Fortunately for Sharon, she made an agreement with her ex-husband that her business wouldn’t be part of marital assets for distribution in any divorce settlement. That doesn’t necessarily mean business as usual.

She should keep work and divorce activities separated on her computer and use only her personal email for divorce correspondence. More than ever, she should maintain detailed records to ensure that capital contributions and their sources are recorded to the business.

Sharon will also inventory all her assets and investments and review her goals to update her personal financial and retirement plans — including changing her beneficiary designations. And she has an appointment with her attorney to rewrite her will and update her other estate-planning documents.

Client Profile is based on a hypothetical situation. The solutions discussed may or may not be appropriate for you.

Tax Diversification for a More Secure Retirement

Just as you allocate assets to a combination of stocks, bonds, cash, and other investments, you may want to consider allocating retirement assets among tax-deferred, tax-free, and taxable accounts for a potentially greater retirement income.
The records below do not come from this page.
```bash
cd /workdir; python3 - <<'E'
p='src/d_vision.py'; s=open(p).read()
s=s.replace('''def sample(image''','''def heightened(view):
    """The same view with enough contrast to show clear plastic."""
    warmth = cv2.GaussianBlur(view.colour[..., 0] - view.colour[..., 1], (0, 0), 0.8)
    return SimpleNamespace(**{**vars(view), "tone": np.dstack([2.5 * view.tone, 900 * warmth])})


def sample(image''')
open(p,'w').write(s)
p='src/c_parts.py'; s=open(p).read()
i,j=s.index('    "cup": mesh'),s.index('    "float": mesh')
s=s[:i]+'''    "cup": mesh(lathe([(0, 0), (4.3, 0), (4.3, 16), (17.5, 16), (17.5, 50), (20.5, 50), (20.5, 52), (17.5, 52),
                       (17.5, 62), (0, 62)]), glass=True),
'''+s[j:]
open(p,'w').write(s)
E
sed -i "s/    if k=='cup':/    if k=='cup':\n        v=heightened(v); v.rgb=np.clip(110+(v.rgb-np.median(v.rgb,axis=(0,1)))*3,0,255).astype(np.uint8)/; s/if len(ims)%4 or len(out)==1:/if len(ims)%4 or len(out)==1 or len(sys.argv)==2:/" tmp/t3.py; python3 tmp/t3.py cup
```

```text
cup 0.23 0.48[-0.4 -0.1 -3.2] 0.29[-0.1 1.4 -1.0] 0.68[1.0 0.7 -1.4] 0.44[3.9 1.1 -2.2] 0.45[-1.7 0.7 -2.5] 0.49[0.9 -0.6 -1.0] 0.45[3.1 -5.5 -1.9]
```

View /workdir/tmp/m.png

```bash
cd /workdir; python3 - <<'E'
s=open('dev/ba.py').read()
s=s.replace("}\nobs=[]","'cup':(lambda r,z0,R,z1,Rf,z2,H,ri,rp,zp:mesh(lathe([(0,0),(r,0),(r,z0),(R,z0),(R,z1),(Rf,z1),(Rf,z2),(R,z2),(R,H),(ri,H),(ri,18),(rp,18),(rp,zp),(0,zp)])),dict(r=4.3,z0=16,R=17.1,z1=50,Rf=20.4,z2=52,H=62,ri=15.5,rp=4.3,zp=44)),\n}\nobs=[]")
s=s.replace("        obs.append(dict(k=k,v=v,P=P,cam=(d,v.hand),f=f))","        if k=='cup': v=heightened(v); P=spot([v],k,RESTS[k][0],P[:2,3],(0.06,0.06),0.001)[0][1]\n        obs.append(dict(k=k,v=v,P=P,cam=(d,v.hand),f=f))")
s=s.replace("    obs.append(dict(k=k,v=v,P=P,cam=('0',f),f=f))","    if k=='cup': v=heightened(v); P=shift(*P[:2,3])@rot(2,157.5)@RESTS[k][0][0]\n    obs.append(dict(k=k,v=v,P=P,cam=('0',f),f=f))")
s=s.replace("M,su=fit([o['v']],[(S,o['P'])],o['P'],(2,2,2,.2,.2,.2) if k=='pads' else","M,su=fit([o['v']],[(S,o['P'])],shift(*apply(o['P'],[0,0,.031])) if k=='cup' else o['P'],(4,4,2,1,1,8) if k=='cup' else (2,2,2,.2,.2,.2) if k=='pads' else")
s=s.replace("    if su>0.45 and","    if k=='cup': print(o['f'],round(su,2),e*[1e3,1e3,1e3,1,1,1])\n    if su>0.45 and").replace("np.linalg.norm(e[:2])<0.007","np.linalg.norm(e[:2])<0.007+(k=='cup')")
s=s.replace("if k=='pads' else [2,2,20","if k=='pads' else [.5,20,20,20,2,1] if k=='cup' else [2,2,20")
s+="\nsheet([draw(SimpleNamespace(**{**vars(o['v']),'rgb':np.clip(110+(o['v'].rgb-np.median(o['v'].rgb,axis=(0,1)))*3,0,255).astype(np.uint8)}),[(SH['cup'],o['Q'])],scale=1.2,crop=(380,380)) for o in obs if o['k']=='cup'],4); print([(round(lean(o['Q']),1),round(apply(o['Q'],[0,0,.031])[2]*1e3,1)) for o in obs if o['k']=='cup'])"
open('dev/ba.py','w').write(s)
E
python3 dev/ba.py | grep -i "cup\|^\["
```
FIRST TAKE ADVANTAGE OF TAX DEFERRAL

Like many Americans, you probably have most of your retirement savings in a traditional 401(k) or similar tax-deferred retirement plan. The benefits of tax-deferred plans have been proven time and time again. You save federal and possibly state income tax while contributing, and your contributions grow tax-deferred until you withdraw them at retirement when many people expect to be in a lower tax bracket.

But that’s the sticking point. If you’ve been successful in business, at retirement time, you may find that you aren’t in a lower tax bracket than you were when you were working. You could lose some of that tax-deferral advantage.

ADD TAX-FREE ACCOUNTS

With Roth 401(k) accounts and IRAs, you invest with after-tax dollars and gain no current tax benefit, but you’ll owe no income or capital gains tax on any withdrawals you make during retirement. Another tax-free vehicles to consider is municipal bonds, which offer income free from federal income tax and state income tax if they are issued in the state where you reside. However, the interest earned may be lower than possible with Roth accounts.

AND A DASH OF TAXABLE ACCOUNTS

Taxable accounts offer a wide range of investment choices, including stocks, bonds, mutual funds, and real estate. They also require you to invest with after-tax dollars and pay taxes every year on any income you earn or capital gains you realize.

As the old TV commercial said, “It’s not what you make, it’s what you keep.” Tax diversification can spell the difference between having income choices or having taxes force you to downgrade your lifestyle. Note: Tax diversification isn’t a DIY strategy. It requires a thorough understanding of tax codes and your overall financial situation.